Assumes rather than knows. "C-string" is a convention that a char* points to an array of characters, where there is null value after the last letter of the text. There can be other legit uses for a char* pointer, where there is neither no array or no null at end, but functions that expect C-string should never be called with such pointers.


Function overloading.

Each function must have an unique signature. The calling code has signature of the function embedded and exactly one function implementation in the object files may have that signature. In the last phase of compilation a linker tool connects function calls to the implementations of those functions, producing the executable program.

In C language the name alone was the signature. One did need a different name for each mathematical operation that you could do for more than one numerical type. For example logarithm: logf for floats, log for doubles and logl for long doubles.
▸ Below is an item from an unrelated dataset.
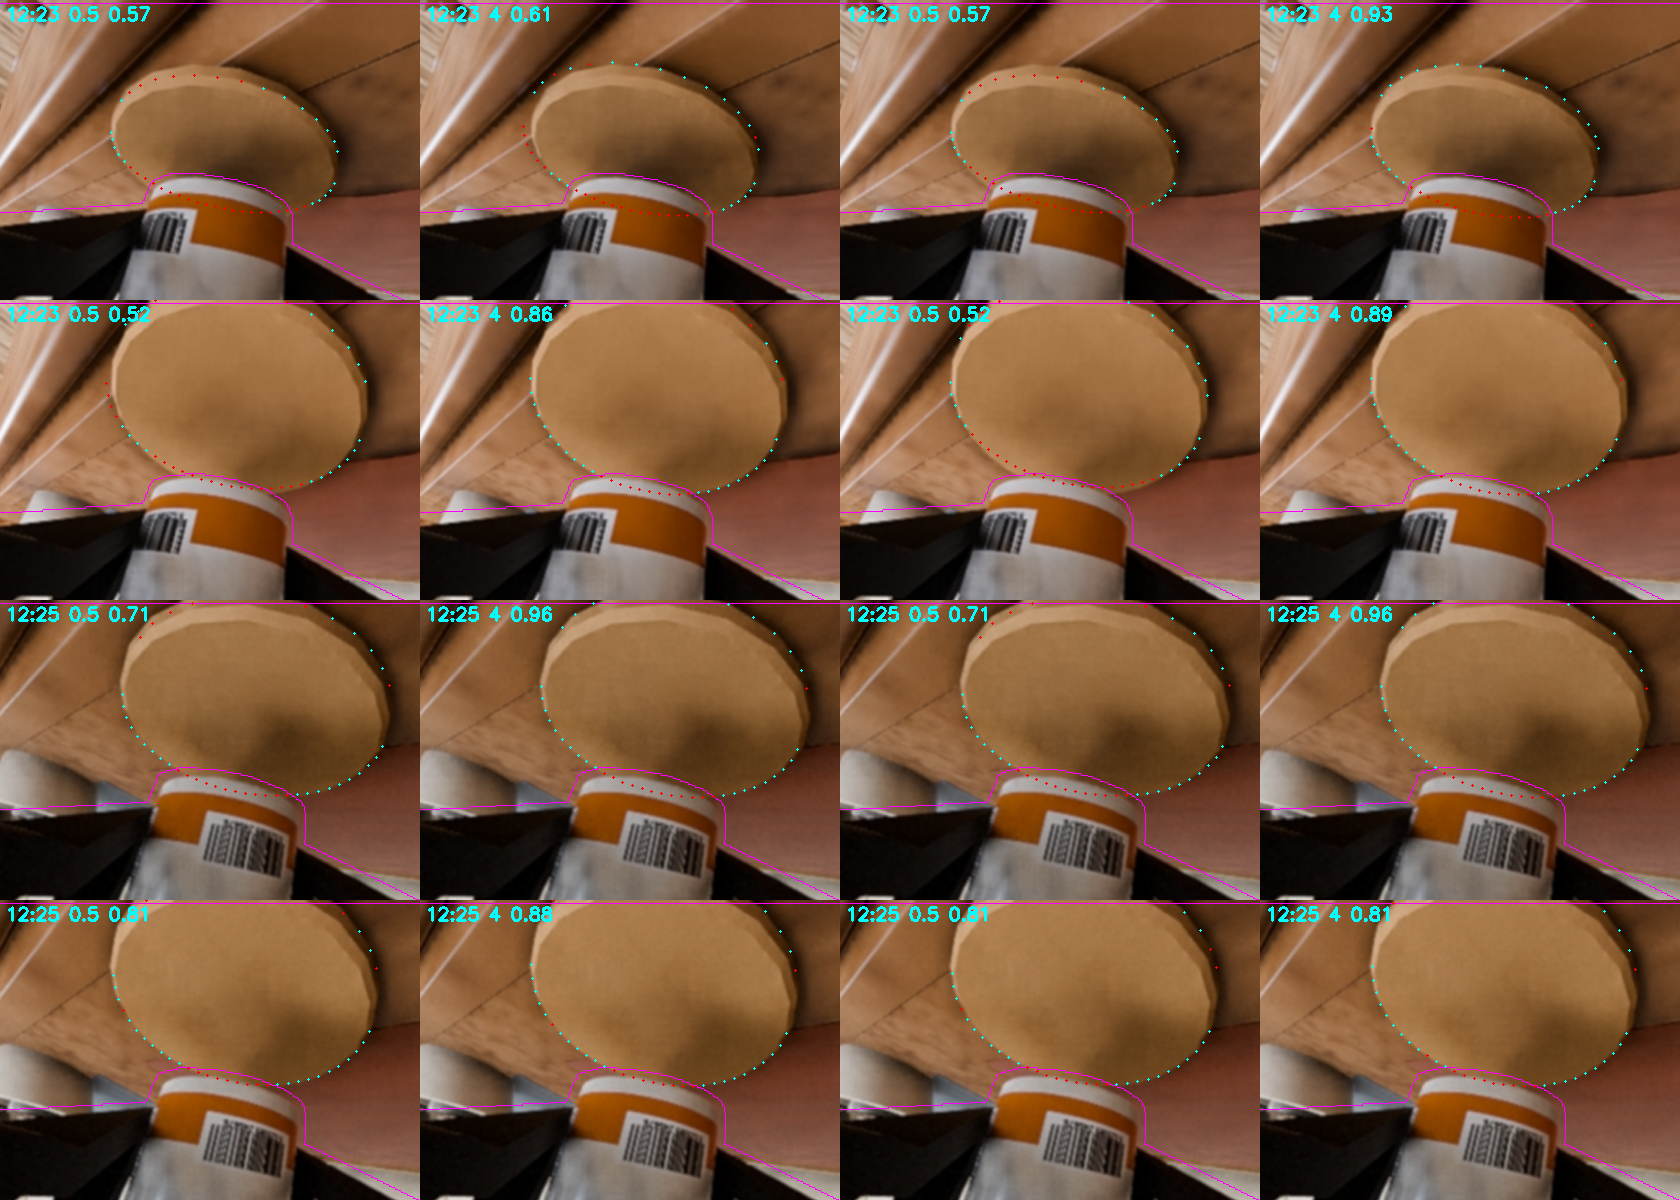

Inventing names that do not collide, yet mean something, was not fun.

The C++ language does include the types of the parameters to signature of the function. Therefore, log(float), log(double) and log(long double) are three unique functions even though they all have name "log". The reuse of same name is "overloading".

In std::cout << foo; the << is an operator and operator is a function. There are many functions that all have "name" << and the left operand is "ostream" (the type of cout". The functions do differ by the type of the right operand. If the "foo" has type const char * (char* can implicitly convert to const char*), then the signature matches the function that expects a C-string and prints readable text.